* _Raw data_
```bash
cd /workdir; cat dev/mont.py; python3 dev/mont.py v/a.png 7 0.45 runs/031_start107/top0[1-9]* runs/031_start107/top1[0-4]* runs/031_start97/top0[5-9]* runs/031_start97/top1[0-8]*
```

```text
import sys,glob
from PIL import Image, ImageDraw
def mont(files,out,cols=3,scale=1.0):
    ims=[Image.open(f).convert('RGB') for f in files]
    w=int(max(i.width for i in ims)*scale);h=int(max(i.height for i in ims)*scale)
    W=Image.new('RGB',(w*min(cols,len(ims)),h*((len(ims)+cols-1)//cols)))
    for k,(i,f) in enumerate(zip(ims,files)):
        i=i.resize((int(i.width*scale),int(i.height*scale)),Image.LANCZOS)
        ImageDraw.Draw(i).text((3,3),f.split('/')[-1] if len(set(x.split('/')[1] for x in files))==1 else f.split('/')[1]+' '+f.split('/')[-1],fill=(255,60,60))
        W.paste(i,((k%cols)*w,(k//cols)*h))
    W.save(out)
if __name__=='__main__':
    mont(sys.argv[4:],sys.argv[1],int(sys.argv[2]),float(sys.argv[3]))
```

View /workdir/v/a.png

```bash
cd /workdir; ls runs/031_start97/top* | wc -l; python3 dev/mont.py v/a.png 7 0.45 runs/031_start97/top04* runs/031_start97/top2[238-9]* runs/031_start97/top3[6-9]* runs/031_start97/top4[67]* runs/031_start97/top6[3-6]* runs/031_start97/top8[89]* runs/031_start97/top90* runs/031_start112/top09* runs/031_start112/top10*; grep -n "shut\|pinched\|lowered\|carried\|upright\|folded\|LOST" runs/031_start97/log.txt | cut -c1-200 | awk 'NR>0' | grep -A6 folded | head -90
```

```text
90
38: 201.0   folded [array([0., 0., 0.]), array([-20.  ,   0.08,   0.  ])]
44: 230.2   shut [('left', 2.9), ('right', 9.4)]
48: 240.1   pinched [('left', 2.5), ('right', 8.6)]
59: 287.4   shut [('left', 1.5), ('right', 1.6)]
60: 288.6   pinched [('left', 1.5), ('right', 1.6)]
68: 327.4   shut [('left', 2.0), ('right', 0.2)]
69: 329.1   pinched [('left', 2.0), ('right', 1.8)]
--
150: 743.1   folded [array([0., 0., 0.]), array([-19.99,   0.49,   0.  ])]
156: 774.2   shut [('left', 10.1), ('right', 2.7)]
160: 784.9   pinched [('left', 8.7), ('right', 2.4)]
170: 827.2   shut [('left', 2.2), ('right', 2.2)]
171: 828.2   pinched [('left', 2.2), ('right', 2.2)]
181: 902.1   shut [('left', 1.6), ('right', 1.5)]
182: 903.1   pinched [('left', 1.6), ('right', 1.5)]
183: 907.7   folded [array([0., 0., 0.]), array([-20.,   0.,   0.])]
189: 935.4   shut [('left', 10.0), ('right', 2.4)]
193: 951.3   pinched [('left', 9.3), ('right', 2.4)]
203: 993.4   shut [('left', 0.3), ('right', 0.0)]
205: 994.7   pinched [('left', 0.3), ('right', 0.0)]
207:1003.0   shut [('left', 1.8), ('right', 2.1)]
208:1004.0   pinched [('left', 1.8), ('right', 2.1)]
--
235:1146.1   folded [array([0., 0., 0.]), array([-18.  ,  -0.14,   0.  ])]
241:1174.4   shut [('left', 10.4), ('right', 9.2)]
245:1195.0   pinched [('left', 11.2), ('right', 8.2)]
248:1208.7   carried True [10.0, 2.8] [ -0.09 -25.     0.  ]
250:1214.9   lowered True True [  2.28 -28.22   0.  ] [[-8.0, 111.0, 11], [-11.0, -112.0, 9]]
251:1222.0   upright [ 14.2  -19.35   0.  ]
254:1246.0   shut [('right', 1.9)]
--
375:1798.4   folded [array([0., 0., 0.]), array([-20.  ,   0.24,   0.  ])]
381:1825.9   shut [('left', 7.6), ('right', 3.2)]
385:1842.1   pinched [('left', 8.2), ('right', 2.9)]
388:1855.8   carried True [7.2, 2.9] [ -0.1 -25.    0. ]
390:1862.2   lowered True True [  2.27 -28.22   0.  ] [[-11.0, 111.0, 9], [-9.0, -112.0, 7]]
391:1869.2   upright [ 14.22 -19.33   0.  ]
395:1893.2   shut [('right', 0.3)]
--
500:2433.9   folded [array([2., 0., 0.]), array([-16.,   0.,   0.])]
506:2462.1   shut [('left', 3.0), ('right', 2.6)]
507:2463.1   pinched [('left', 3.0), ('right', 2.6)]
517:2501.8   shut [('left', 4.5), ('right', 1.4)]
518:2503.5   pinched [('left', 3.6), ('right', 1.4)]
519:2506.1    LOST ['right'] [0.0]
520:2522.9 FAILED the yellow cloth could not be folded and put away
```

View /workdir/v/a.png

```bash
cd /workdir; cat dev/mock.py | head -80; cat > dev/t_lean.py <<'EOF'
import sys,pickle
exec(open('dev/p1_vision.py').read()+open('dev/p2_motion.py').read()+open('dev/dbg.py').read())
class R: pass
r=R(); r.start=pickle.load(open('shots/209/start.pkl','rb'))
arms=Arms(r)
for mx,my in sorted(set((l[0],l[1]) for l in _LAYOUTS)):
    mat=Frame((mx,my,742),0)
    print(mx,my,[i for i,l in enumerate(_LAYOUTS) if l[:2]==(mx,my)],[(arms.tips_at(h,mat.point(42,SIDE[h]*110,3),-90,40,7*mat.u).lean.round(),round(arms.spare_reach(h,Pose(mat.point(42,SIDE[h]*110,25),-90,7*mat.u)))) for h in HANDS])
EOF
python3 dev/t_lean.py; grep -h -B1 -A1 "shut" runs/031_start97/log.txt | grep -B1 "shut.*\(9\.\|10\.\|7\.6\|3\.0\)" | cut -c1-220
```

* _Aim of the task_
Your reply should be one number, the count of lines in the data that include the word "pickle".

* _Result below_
2